Single by the Hooters

from the album Nervous Night
- B-side: "South Ferry Road"
- Released: 1985
- Length: 3:24
- Label: Columbia
- Songwriters: Eric Bazilian; Rob Hyman; Rick Chertoff;
- Producer: Rick Chertoff

The Hooters singles chronology
| "And We Danced" (1985) | "Day by Day" (1985) | "Where Do the Children Go" (1986) |

Music video
- "Day by Day" on YouTube

= Day by Day (The Hooters song) =

"Day by Day" is a song by the American rock band the Hooters, co-written by band members Eric Bazilian and
Rob Hyman with Rick Chertoff, who also produced the song.
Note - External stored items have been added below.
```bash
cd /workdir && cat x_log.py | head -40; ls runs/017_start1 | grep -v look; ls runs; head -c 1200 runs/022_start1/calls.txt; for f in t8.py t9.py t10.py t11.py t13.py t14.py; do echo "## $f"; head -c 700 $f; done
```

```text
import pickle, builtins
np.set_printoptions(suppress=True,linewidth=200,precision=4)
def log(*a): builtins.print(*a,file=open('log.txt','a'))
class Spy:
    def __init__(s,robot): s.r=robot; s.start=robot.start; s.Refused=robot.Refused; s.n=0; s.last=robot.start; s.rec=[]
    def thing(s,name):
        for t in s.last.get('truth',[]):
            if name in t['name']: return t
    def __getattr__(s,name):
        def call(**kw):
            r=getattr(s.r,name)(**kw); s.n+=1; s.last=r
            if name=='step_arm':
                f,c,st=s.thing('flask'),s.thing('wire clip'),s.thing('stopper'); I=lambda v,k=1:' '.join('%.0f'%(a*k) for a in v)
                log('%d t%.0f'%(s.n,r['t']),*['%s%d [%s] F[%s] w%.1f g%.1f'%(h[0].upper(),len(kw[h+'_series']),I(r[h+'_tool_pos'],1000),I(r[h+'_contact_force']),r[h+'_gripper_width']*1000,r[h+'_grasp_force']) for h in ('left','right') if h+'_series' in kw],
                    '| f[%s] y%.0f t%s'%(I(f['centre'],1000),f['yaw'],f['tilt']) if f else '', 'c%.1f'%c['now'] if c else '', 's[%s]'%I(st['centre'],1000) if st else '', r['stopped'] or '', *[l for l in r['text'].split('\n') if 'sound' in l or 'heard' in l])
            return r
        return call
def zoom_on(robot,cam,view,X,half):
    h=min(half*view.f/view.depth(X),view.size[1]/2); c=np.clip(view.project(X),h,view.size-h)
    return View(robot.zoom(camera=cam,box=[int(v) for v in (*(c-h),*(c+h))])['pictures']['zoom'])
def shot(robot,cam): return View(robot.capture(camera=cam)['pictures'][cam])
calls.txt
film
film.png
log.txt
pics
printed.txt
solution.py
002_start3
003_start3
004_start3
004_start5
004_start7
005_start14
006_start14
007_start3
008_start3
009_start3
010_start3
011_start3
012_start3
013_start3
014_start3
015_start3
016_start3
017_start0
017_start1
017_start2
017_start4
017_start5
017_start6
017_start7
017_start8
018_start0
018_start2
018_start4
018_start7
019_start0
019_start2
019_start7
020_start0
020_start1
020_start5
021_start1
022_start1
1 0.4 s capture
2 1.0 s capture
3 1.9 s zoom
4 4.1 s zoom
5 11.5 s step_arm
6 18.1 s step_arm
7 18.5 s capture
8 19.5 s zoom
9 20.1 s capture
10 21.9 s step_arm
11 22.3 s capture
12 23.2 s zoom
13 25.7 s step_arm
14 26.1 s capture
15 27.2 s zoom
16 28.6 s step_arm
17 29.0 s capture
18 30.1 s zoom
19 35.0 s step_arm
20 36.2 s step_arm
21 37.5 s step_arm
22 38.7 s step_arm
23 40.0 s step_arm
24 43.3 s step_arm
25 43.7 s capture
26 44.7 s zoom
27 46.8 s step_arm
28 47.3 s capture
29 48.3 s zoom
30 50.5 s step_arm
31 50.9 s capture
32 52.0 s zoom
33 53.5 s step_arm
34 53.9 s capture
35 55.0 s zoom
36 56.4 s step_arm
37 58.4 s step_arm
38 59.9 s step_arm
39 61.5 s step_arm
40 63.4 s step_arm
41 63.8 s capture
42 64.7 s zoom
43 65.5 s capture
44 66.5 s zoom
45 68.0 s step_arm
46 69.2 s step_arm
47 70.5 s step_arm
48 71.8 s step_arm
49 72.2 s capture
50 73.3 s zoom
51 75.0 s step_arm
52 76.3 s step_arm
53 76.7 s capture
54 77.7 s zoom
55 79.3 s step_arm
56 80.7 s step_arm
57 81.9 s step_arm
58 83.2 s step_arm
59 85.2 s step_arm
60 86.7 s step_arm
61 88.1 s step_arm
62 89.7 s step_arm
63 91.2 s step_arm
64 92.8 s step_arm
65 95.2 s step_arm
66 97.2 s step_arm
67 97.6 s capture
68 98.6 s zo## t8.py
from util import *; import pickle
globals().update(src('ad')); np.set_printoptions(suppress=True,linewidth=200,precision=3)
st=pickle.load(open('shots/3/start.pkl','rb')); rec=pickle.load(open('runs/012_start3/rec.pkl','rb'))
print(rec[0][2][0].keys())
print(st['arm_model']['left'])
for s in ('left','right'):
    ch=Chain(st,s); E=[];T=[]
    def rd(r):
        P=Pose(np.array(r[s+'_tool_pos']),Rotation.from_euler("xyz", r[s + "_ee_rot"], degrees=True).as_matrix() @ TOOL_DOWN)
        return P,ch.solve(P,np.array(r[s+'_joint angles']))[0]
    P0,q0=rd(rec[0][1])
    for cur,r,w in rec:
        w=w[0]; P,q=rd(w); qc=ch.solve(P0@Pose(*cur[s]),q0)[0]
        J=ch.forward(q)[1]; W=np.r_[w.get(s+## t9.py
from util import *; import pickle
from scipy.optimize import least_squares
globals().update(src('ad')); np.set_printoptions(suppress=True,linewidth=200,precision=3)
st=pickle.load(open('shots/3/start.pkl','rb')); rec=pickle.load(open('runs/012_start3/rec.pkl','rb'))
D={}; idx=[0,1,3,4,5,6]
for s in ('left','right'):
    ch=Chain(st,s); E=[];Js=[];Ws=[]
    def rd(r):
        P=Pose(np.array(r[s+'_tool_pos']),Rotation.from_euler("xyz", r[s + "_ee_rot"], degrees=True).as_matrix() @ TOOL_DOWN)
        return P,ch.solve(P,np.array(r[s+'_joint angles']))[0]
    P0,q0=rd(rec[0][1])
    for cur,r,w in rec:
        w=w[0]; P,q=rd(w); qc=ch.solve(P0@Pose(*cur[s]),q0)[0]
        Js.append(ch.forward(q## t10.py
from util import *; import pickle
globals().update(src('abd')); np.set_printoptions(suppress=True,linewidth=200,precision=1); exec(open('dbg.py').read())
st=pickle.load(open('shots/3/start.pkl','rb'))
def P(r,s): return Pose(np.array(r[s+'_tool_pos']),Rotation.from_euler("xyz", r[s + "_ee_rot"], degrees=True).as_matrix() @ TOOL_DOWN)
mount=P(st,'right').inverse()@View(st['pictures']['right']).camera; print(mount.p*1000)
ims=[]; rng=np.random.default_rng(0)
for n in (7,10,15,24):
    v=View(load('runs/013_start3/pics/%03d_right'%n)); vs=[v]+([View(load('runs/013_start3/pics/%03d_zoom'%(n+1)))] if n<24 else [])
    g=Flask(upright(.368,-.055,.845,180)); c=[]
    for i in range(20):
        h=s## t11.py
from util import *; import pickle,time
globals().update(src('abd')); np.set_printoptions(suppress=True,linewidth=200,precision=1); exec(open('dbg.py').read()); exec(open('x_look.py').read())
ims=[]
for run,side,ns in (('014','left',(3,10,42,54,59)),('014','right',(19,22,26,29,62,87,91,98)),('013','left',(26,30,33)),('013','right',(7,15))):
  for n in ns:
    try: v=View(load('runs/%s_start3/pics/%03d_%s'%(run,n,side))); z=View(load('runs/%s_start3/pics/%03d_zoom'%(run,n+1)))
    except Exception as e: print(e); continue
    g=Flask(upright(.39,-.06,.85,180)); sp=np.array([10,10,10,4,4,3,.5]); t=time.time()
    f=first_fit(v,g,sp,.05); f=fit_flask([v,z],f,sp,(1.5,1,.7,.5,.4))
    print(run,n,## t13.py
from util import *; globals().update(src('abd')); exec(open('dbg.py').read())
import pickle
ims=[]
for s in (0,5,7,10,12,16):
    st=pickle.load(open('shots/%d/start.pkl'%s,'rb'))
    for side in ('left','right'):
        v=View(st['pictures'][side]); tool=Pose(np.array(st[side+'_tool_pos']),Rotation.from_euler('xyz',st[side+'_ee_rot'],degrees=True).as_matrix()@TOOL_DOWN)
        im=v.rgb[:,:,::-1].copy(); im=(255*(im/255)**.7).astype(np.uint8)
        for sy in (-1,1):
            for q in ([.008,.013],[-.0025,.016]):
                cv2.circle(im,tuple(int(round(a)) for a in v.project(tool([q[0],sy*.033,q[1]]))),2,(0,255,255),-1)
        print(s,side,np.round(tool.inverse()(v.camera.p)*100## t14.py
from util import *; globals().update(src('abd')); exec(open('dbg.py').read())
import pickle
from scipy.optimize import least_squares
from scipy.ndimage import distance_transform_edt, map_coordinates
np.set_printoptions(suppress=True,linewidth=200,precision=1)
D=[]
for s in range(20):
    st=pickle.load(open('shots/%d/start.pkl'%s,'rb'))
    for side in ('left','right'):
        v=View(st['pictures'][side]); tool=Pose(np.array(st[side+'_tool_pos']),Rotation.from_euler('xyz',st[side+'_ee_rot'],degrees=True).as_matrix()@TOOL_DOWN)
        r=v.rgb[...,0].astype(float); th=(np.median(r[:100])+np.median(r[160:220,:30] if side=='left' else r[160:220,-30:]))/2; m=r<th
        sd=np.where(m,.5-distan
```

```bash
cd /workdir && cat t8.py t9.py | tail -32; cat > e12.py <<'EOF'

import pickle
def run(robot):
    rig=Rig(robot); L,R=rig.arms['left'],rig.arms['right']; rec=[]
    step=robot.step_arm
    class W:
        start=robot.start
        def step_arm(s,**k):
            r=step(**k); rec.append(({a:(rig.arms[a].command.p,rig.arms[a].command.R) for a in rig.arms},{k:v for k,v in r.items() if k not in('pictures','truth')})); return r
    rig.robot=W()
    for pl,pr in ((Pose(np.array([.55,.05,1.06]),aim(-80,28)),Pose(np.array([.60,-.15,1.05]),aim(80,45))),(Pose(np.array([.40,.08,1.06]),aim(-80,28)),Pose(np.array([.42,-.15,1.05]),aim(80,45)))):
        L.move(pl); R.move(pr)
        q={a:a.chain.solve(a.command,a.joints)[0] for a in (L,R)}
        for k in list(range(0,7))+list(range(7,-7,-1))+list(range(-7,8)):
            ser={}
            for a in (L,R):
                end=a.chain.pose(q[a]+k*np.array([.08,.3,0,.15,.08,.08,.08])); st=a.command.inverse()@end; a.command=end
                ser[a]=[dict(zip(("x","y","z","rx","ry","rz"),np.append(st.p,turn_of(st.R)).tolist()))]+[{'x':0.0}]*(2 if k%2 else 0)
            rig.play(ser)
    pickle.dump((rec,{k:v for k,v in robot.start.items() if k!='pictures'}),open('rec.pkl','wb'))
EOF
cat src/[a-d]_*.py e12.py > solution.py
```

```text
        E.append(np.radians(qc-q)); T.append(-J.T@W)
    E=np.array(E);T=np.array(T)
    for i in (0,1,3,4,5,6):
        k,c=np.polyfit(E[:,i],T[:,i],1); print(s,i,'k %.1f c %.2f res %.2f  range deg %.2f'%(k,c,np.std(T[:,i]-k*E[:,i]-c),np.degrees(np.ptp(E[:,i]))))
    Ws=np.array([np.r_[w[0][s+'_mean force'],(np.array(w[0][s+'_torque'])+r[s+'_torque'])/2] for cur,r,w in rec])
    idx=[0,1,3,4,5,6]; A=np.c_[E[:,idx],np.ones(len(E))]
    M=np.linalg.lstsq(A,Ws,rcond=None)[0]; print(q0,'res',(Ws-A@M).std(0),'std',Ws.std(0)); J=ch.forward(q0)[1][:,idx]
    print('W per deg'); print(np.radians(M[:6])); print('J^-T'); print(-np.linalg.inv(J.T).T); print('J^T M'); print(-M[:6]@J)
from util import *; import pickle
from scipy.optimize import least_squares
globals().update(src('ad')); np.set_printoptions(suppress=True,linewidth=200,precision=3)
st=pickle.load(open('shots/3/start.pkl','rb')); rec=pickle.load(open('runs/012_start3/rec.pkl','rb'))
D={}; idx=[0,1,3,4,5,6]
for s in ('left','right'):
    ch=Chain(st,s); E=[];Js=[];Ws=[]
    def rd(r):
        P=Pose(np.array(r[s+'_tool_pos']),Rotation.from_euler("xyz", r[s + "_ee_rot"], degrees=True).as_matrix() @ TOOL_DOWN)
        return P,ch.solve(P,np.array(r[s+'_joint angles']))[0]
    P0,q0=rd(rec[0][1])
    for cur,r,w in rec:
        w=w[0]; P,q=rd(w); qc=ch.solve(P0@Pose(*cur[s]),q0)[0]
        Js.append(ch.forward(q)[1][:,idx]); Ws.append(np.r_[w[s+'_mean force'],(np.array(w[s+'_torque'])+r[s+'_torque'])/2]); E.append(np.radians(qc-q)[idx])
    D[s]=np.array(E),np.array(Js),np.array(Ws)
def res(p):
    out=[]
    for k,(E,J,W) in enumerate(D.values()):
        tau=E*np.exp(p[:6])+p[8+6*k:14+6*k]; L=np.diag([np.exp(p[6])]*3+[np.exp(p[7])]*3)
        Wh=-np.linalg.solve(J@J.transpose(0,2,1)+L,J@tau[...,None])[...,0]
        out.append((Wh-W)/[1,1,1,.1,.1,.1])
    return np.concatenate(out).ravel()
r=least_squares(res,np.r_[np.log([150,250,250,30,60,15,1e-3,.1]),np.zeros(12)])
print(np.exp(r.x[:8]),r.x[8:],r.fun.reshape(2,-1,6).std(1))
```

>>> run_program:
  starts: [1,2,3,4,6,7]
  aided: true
The song appeared on the band's second album, Nervous Night and was released as the third single in December 1985. "Day by Day" became their highest-charting song on the US Billboard Hot 100, where it peaked at No. 18.

==Release==
"Day by Day" began receiving adds to contemporary hit radio stations in late 1985. The song entered the US Billboard Hot 100 at No. 83 for the week ending December 14, 1985. The following week, it debuted at No. 30 on the Billboard Top Rock Tracks chart based on national airplay from album oriented rock radio stations. A music video was also serviced to MTV that same month.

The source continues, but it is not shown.